O novo sistema de cotas aprovado este mês pelo Congresso reacende uma discussão antiga que engloba dívida histórica, justiça social, qualidade da educação básica na rede pública, desempenho dos cotistas na jornada acadêmica, preconceito e vulnerabilidade. O projeto de lei aguarda apenas a sanção presidencial, o que deve ocorrer até esta quarta-feira (29).

Pela nova proposta, 50% das vagas em universidades federais estarão reservadas a estudantes que tenham cursado o ensino médio inteiro na rede pública. De autoria da deputada federal Nice Lobão (PSD-MA), o projeto de lei diz que 25% serão destinados a alunos com renda familiar igual ou inferior a 1,5 salário mínimo por pessoa. Já os autodeclarados negros, pardos e indígenas terão cotas de acordo com a proporção destes grupos étnicos em cada Estado, conforme o Censo do IBGE, independentemente da renda per capita. “No caso de não preenchimento das vagas por este critério, aquelas remanescentes deverão ser completadas por estudantes que tenham cursado integralmente o ensino médio em escolas públicas”, afirma o texto final do projeto de lei.

A medida exige que, a cada ano, 12,5% das vagas sejam oferecidas aos cotistas, a partir da publicação da lei sancionada no Diário Oficial da União. O prazo estabelecido para o cumprimento integral da nova norma é de quatro anos, mas deve ser esticado por Dilma a pedido do Ministério da Educação (MEC). A proposta, de 2008, ganhou fôlego após o Supremo Tribunal Federal (STF) declarar, em abril deste ano, a constitucionalidade desse tipo de ação afirmativa.

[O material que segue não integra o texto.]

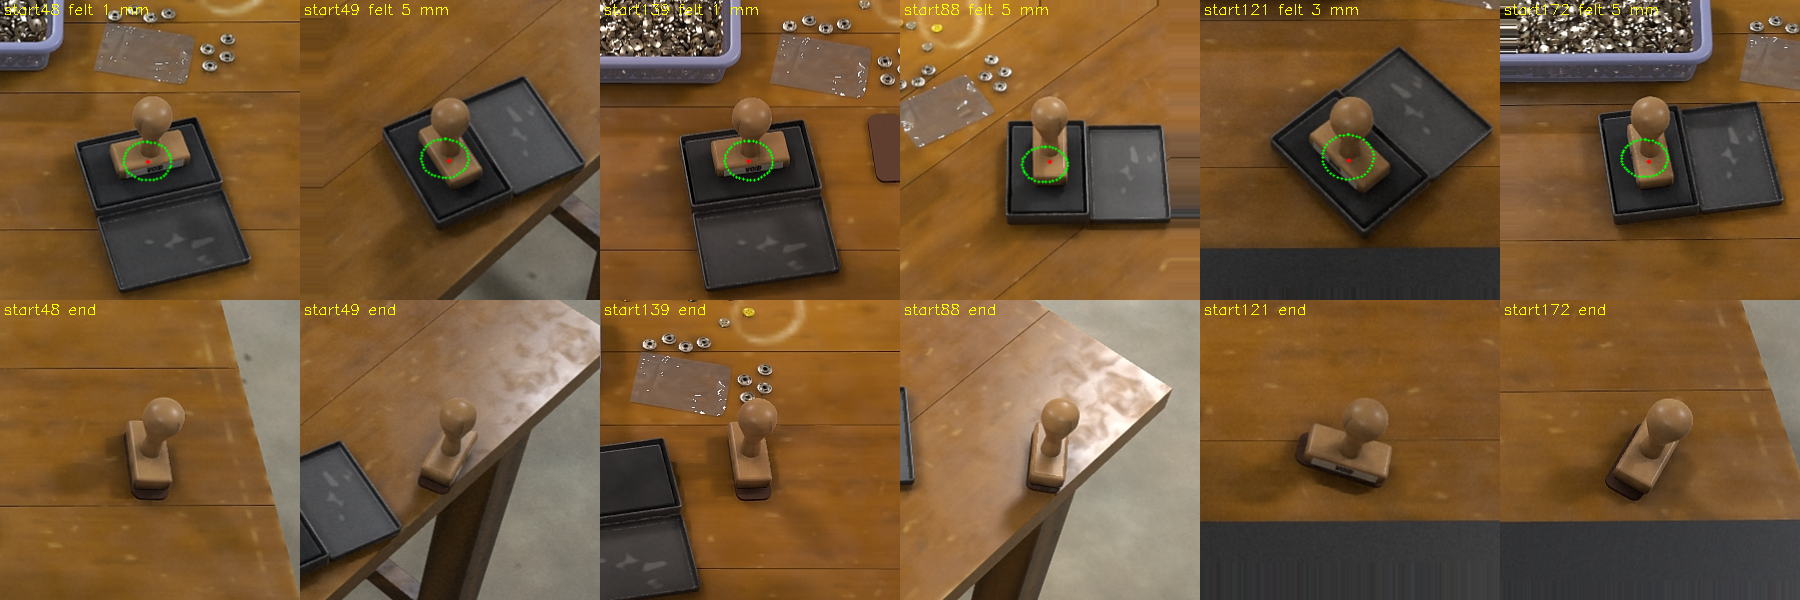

No Brasil inteiro, 59 universidades e 40 institutos federais terão de se adequar ao novo sistema. A cota social não existia em 27 destas universidades, enquanto só 25 delas possuem reserva baseada em critérios raciais. A Universidade Federal Rural de Pernambuco (UFRPE) adota modelo semelhante ao da UFPE, mas o bônus de 10% só vale para alunos do interior que prestem vestibular para os campus de Garanhuns, no Agreste, e Serra Talhada, no Sertão. Segundo a assessoria de imprensa da UFRPE, mesmo sem o sistema de cotas, dos 15 mil alunos da universidade 50,25% são provenientes de escolas públicas. Na UFPE, das 6.492 vagas abertas no último vestibular, 34% foram ocupadas por alunos da rede pública.

Já a Universidade Federal do Vale do São Francisco (Univasf) dedica, desde 2010, 50% das vagas de todos os cursos de graduação para egressos da rede pública – sem incluir, ainda, o critério racial – e utiliza o Sistema de Seleção Unificada (Sisu), programa informatizado gerenciado pelo MEC no qual as instituições de ensino ofertam vagas a candidatos ante as notas do Exame Nacional de Ensino Médio (Enem). Em cinco entradas, ingressaram 1.680 cotistas – 325 só este ano.

A Secretaria de Educação Superior do MEC já adiantou que vai propor a Dilma o veto à seleção pelo coeficiente de rendimento do estudante ao longo do ensino médio, como consta no projeto de lei.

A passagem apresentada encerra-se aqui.